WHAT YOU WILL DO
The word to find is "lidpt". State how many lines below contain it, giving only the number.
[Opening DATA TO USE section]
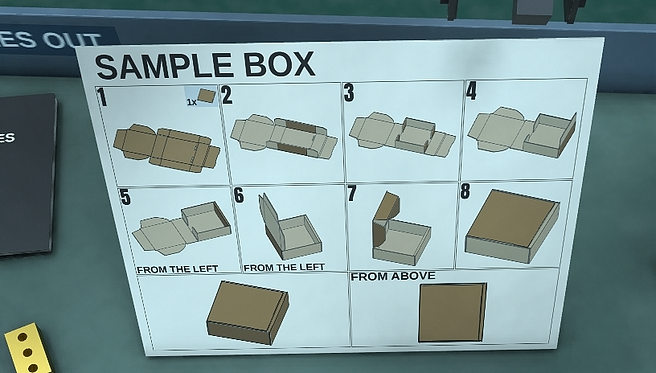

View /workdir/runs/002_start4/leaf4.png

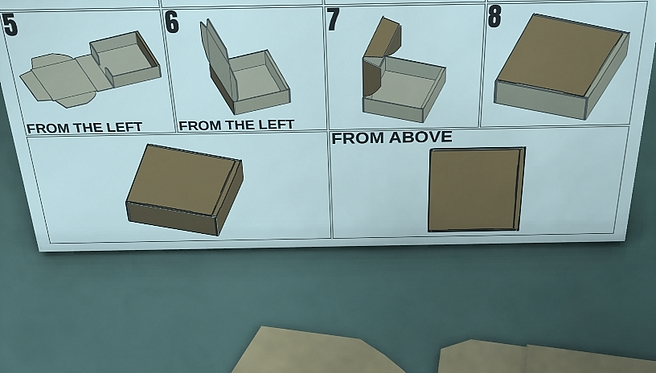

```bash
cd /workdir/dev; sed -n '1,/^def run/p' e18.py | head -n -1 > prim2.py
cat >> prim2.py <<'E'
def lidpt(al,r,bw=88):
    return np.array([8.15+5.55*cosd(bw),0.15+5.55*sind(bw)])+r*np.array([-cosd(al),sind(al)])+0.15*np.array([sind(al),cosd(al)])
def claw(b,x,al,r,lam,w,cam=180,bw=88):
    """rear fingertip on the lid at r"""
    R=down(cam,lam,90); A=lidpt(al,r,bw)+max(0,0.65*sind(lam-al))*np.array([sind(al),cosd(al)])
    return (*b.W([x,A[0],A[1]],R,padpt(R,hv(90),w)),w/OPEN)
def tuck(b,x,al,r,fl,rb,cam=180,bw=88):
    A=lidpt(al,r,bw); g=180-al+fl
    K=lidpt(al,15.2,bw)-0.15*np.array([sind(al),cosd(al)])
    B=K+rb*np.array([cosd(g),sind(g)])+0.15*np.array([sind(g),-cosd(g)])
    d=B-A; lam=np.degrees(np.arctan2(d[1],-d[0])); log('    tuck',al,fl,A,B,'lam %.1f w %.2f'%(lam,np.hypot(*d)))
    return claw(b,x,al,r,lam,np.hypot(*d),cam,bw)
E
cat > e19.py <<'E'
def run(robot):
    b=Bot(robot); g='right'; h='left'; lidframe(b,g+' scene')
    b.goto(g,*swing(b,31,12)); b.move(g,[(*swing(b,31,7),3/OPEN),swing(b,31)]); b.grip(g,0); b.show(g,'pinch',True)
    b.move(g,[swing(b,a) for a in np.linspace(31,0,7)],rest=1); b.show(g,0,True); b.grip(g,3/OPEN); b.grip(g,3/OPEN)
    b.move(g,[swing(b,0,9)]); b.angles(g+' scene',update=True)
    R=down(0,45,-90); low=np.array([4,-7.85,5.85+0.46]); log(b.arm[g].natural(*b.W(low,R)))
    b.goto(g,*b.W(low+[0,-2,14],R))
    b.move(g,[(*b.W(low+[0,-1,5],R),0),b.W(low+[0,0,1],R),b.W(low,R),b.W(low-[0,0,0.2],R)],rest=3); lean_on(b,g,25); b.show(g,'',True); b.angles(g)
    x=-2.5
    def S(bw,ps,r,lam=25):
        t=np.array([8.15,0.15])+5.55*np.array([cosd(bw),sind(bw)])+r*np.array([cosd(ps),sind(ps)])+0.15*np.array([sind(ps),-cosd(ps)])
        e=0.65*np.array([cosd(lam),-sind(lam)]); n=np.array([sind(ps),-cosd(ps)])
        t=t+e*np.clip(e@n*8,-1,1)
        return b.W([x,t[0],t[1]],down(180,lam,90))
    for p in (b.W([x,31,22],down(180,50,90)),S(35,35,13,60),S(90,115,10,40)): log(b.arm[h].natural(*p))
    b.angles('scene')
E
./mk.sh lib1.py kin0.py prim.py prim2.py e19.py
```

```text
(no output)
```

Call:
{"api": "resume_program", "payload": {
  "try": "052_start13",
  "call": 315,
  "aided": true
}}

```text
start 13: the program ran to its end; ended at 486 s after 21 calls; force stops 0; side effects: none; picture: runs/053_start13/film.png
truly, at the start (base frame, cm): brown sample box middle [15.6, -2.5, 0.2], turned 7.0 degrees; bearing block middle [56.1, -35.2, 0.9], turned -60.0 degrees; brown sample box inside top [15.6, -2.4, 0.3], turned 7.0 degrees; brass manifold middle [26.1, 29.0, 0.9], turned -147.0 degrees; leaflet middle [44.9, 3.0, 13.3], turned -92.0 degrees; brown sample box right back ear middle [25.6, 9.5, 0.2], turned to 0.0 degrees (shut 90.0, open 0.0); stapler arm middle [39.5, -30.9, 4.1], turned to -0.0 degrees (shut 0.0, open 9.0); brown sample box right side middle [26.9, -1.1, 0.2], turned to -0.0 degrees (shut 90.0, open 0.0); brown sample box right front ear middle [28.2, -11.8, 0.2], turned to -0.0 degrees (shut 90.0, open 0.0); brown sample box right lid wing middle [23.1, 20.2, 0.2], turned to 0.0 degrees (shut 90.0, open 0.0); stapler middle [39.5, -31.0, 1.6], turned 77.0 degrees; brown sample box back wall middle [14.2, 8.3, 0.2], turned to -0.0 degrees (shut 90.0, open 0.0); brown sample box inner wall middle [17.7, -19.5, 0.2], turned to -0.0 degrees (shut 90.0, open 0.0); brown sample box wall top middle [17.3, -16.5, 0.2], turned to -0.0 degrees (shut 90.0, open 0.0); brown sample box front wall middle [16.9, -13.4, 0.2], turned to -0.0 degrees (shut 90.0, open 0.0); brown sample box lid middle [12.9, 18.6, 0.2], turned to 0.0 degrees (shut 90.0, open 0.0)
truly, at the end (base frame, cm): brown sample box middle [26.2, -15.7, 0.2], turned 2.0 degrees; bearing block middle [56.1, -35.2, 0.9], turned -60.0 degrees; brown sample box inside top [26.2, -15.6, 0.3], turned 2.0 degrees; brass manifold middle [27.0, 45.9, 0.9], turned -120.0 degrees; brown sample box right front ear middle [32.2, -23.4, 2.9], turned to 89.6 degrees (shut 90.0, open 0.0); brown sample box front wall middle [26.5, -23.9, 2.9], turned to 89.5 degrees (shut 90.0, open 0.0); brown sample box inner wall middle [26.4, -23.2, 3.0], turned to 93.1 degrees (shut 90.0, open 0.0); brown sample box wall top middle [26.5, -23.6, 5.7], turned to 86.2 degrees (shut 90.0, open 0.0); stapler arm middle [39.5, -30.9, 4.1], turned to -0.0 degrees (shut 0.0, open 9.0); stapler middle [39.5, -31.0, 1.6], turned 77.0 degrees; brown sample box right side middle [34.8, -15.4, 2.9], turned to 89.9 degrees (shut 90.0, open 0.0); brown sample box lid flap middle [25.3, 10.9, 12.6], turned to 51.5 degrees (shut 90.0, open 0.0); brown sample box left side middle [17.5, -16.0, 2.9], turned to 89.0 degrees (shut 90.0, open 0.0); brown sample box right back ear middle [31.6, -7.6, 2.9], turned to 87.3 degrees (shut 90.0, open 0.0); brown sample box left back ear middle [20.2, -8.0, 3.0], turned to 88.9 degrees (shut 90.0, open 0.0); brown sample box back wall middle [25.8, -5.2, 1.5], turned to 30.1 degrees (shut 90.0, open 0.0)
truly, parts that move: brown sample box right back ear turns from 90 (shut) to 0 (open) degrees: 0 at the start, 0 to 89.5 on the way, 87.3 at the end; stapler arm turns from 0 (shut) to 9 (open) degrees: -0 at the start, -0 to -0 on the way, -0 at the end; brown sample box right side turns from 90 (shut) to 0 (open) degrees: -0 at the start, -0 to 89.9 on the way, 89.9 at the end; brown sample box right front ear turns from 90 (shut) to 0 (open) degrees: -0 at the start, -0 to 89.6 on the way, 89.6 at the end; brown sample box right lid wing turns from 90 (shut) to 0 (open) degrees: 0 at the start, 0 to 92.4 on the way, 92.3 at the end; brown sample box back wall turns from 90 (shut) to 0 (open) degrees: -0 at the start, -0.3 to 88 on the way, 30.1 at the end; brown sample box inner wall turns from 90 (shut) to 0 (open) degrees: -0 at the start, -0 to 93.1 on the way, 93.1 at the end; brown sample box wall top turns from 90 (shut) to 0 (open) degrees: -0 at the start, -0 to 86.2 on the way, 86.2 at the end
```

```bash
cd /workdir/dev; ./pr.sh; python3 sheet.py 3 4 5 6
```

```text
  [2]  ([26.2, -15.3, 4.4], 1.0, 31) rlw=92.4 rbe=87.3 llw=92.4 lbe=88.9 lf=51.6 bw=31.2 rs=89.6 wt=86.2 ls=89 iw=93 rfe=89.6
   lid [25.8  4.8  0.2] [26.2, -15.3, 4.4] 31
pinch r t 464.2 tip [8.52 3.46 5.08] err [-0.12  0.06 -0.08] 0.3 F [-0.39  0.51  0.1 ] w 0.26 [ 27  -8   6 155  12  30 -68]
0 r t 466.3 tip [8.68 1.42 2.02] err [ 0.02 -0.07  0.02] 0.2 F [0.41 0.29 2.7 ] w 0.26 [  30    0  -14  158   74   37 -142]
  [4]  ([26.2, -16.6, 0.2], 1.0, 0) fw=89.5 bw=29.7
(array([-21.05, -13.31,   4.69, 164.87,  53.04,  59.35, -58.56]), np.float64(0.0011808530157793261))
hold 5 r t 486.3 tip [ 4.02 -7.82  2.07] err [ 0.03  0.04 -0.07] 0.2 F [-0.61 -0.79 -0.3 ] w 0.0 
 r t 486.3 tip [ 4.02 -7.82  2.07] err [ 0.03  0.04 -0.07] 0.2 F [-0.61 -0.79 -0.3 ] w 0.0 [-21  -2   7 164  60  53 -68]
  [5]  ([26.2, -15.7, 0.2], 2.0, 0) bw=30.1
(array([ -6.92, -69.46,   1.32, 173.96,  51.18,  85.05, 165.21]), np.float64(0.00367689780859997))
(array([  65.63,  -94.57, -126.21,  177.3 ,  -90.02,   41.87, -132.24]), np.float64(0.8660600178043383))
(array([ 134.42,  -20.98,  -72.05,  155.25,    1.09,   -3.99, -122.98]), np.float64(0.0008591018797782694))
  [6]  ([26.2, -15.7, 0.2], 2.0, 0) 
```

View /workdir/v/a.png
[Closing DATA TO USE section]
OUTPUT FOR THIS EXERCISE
4